Sunday's
Washington Post featured four academics trying to rate President Bush on the historical scale. Three of the four consigned him, to put it politely, to the rubbish heap--the judgment from the fourth, a former Bush speechwriter, amounted to "there's still time for him to upgrade to mediocre."
I'm not a fan of these "instant history" analyses, because perspectives can change dramatically over time--one article pointed out that Andrew Johnson, Lincoln's successor, was once considered "near great." Today the man who vehemently sought to deny rights to the freed slaves, and later became the first president to be impeached, is rightly considered a failure.
That said, one thing that won't look rosier for Bush over time is his accomplishments on the domestic front--because they are slim. The economy has improved, but especially so soon after the "dot-com" era set the bar for booms, the more sane growth we've seen over the past few years is nothing to write home about. And I doubt that No Child Left Behind and tax cuts will be the subject of many breathless chapters in future textbooks. Perhaps if Bush had been able to achieve meaningful Social Security reform, he would have something to hang his hat on, but that didn't pan out.
This is not to suggest that the lack of significant, lasting domestic accomplishments is in and of itself an impediment to being considered a great president. In Bush's case, in fact, it became clear as early as 9/12 that his legacy would be determined by how he would confront the threat of terrorism and manage America's exercise of hard and soft power.
With respect to the former, Bush can proudly and justifiably say he that he has prevented another attack on the homeland. No, we can't say we're completely safe today, but we're certainly a lot better prepared. And while currently there are still deep divisions about measures like the USA Patriot Act, I think that history will eventually look forgivingly at the reaction of this administration to protect a shocked and wounded nation. Hey, Lincoln suspended habeas corpus, and they still built a statue to him in DC!
But let's not kid ourselves. The main prism that Bush is seen through today is the one that will people years from now will look at him through: Iraq. And in this case, there's no point in mincing words. Whether or not you still support the war effort (and I definitely do), two things are abundantly clear:
- Iraq is in a civil war. This is one of the rare times that I, a self-described member of the "grammar police," will say that semantics should be thrown out the window. There shouldn't have to be one side wearing gray, the other side blue, and both sides marching in neat rows for us to realize a mess when we see one. Calling the situation in Iraq anything but a civil war is to deny its gravity.

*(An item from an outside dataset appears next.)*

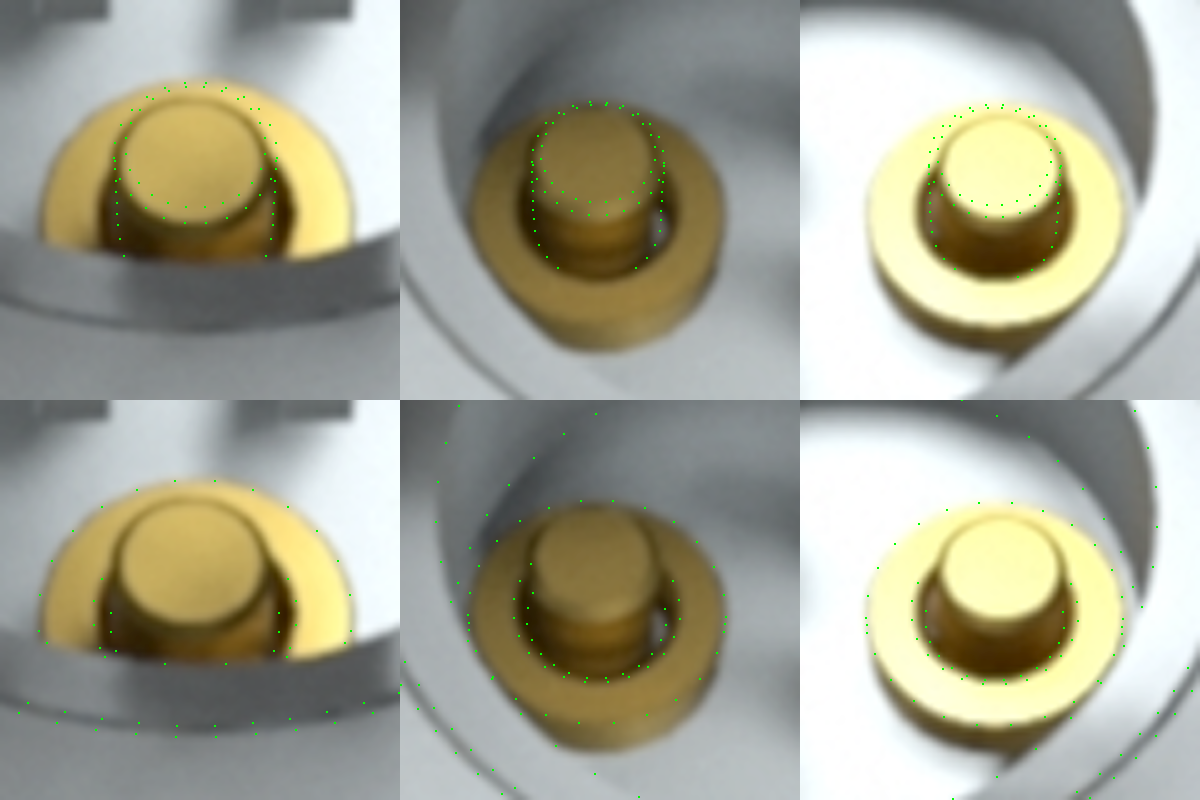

- The U.S. is currently losing in Iraq. Robert Gates, the nominee to be the new Secretary of Defense, should be applauded, for admitting this during confirmation hearings today on the Hill. Despite what any right-wing blog may say, we are losing in Iraq--if we were winning, this debate wouldn't be happening. Keep in mind though, that "losing" does not mean all is "lost"--let's figure out a way to win.
Administrative decisions, military strategy, and troop deployments are all matters for qualified experts, and I wouldn't have much to say on those issues. But for a long while now I have felt that there was another reason that our Iraq venture was doomed from the start: that the American public was never asked to make sacrifices or adopt a wartime mentality.
In today's
Post, the always astute Michael Kinsley picks up on that reason to explain
why the American public has lost its will to support the war in Iraq:
At first it seemed a brilliant strategy -- repellent, but brilliant -- to isolate most Americans from the cost of the war in Iraq. It's starting to seem a lot less so. As the deaths and injuries mount, more and more people are touched by the war -- and become understandably resentful of those who are not. Bush, in his speeches, is eloquent about what no one doubts -- the sacrifice -- but banal about what most people have come to doubt: the purpose.
The decision to wage the war on the margins of the public's consciousness might seem to make sense--it's applying a lesson learned from the Vietnam War that minimized exposure means minimized dissatisfaction. But if you go this route, things have to be going well. You can endure a mosquite bite on the back of your leg, but if it keeps getting bigger and more itchy, it will inevitably come to consume your attention.
President Bush didn't prepare the American public for a big, itchy bug bite. And there is where the whole problem arises from. Had he placed the public in a wartime mentality, they would be willing to put up with setbacks. And unlike Vietnam, the time was right to emphasize a struggle. The aftermath of 9/11 was a golden opportunity to make clear to Americans that life as we knew it was going to be different, that sacrifices would have to be made.
Bush instead sought to convey as much as possible that everything was business as usual, and it has become his undoing, because now we
demand that everything be quick and painless. The post-9/11 months could have been used to kickstart a nation to transform itself, through heavily publicized programs like an increased gas tax, expansion of community service programs, foreign language requirements in public education, or any number of dozens of other ideas that would have constituted the message that it's a different world today with different expectations.
In other words, it was time for tough love. Instead, President Bush pampered the public, and now he has to live with the results of that squandered opportunity: constituents that are not willing to deal on his terms or his scope in Iraq.